To avoid that which is wrong, we have to get a knowledge of what wrong is; and to pursue and practice that which is right, we have the need to have a knowledge and a grasp of what right is of what Reality and Truth is. Thus both the negative and positive aspects of Vedantic admonition are of equal importance in making the mind aware of its error and to make the intellect grasp the truth.

When Brahman is the reality to be attained, why unnecessarily know about the world, prapancha, samsara? The answer is that because you want to free yourself from the delusion of the world, you must know the tricks of this deluding appearance. Indeed, you must know everything about it, because it comes in numerous subtle ways. We think the world is outside us, but, by and large, the world or prapancha or samsara is within us. We have to understand that. What is it within us that makes us regard prapancha to be real and makes us move towards it, get attached to it, get bound by it? What is it within us? That has to be rooted out, eradicated first. Thus the study of avidya or maya within is the key to freeing ourselves from delusion and rising from darkness to light.

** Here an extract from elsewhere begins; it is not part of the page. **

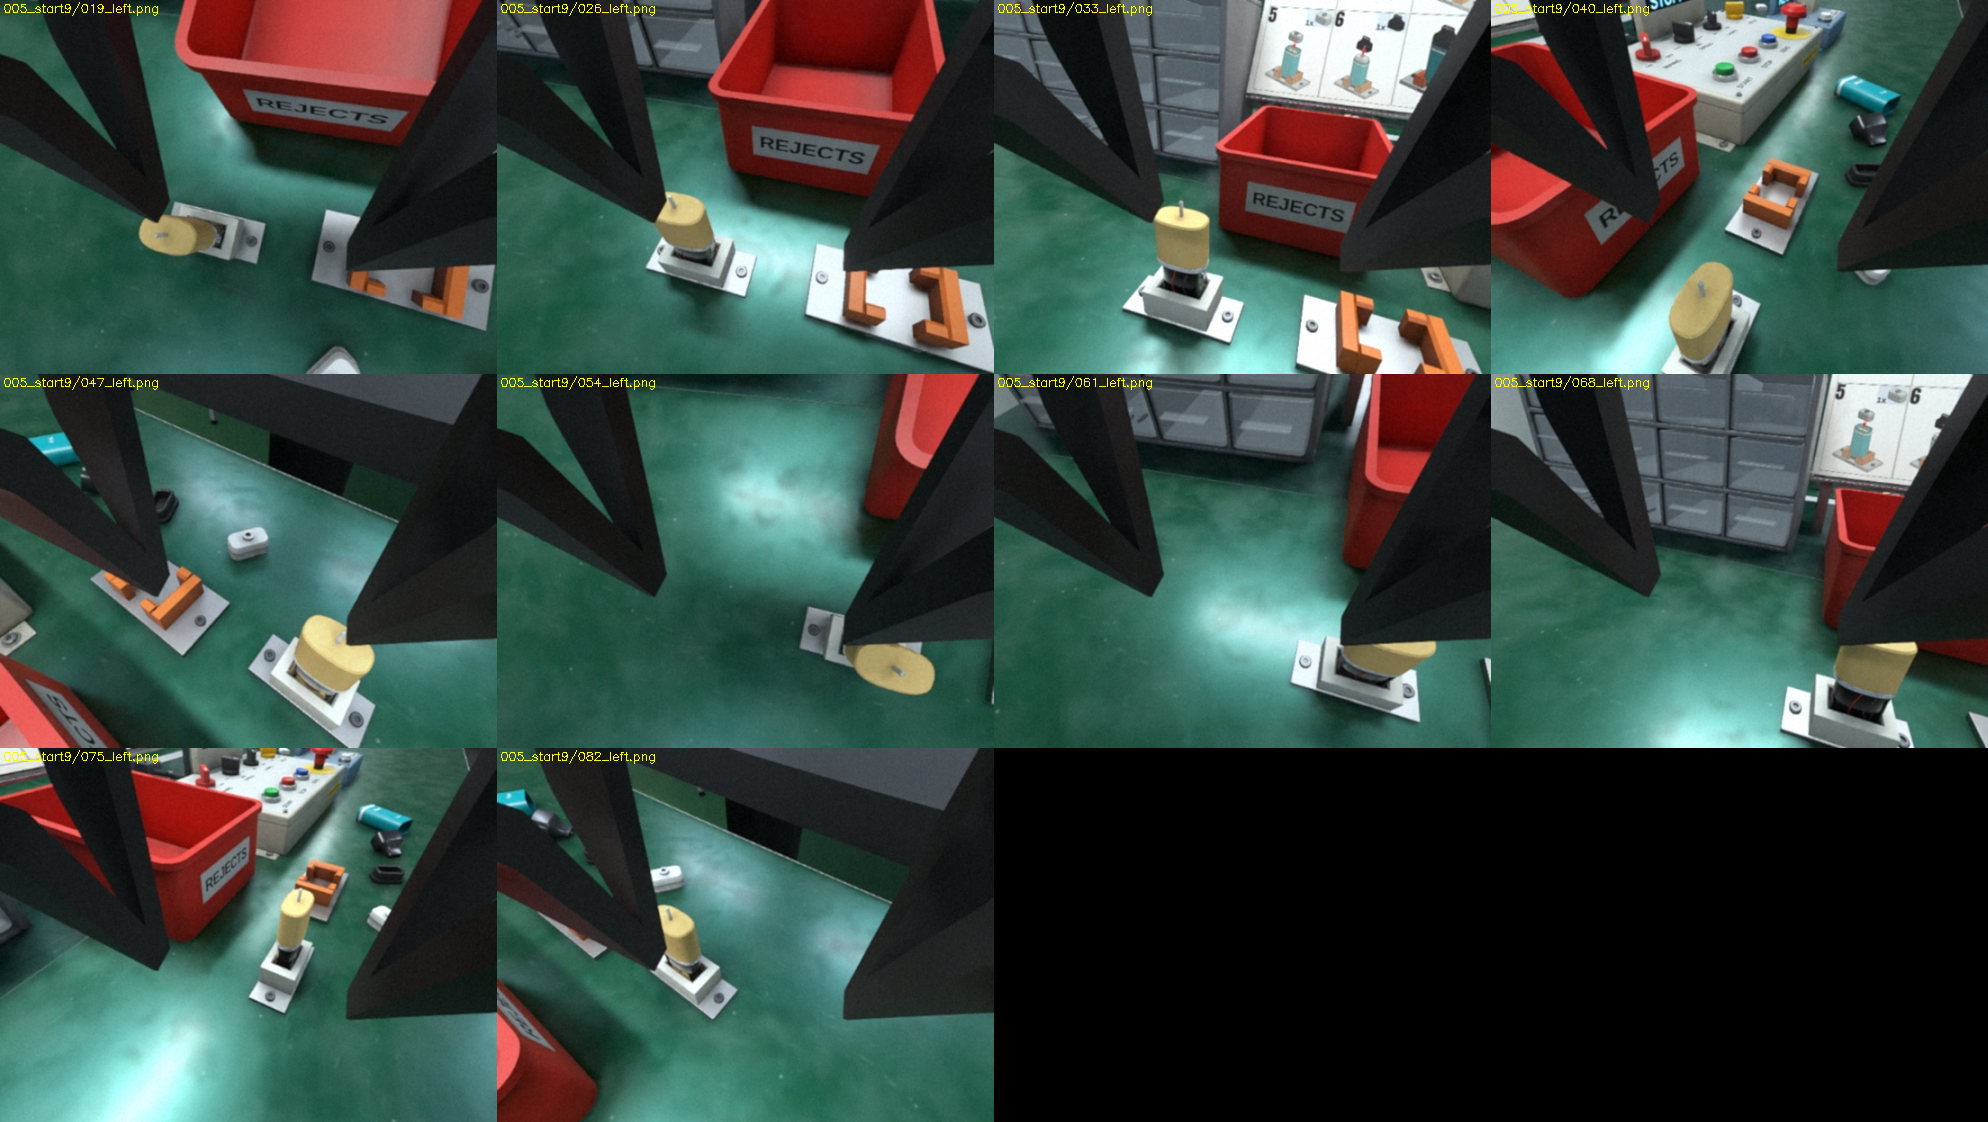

Gurudev again and again reiterated: “Thou art immortal Soul. Thou art not this body nor this mind. They are upadhis, limiting adjuncts temporarily added on to you. They are there as part of your lesser personality, your earth consciousness, but you are also there far beyond them, transcending them, a divine personality, a suprahuman spiritual reality, untouched by time and space, not bothered by pain, sorrow and suffering.”

This, then, is to be heard, reflected upon and meditated upon. May you direct all your attention to the practice of this truth which shall make you free. For it is this truth that arouses in us our kinship with the eternal, universal Reality, paramatman. May the grace of the Lord grant you success in this sadhana of being what you really are and of resisting the pull of the lower mind to make you imagine that you are something other than this Reality.

Constantly you have to reject the, attempts of the mind and its age-old, inveterate tendencies to keep itself tied down to a lower level of ignorance and mistaken identity. It should be given no quarter. By the strength of your will-power, your positive, awakened consciousness and your resolute and determined sankalpa (thought) to attain realisation in this very body, you must keep this process up. You must shine with an effulgent inner awareness of your own essential, immortal and imperishable divine identity. Your interior should be a mass of effulgence, of jnana prakasa. There should be a state of jnana bodha within, a state of wakefulness within-no slumber. For this you must pray, and for this you must practice.

May this week be permeated by the spirit of Jagat Guru (world teacher) Adi Sankaracharya, the Advaita Acharya, and may it have the effect of successfully lifting up your consciousness from the present, ordinary, humdrum human level of earth consciousness into a lofty, sublime higher spiritual level of a divine spiritual consciousness!